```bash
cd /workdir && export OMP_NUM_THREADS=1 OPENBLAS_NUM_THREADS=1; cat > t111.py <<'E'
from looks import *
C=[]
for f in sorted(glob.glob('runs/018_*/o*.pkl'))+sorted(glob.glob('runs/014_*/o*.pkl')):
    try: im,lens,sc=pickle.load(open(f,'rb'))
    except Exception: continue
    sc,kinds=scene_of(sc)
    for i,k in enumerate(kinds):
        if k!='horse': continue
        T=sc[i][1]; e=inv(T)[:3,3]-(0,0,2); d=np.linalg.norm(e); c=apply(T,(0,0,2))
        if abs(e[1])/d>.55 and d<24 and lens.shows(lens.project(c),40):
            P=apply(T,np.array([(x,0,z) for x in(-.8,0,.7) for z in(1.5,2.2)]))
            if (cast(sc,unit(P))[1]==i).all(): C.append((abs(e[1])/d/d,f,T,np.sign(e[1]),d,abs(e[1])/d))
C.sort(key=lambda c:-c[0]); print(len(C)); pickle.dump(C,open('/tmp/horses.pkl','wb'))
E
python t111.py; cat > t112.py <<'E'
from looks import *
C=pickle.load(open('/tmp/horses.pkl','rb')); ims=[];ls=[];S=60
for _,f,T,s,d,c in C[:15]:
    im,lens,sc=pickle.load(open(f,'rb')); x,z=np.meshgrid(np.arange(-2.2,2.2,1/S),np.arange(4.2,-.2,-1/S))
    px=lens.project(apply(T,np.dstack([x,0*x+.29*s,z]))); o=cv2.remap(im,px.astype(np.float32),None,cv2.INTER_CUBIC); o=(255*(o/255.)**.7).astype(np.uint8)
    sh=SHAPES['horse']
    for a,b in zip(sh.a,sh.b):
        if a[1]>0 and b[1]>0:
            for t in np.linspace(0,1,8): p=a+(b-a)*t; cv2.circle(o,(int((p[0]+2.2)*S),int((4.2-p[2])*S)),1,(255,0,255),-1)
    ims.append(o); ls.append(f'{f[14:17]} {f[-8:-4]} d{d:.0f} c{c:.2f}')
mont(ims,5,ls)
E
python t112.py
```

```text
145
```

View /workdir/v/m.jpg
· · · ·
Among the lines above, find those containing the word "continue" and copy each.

    except Exception: continue
        if k!='horse': continue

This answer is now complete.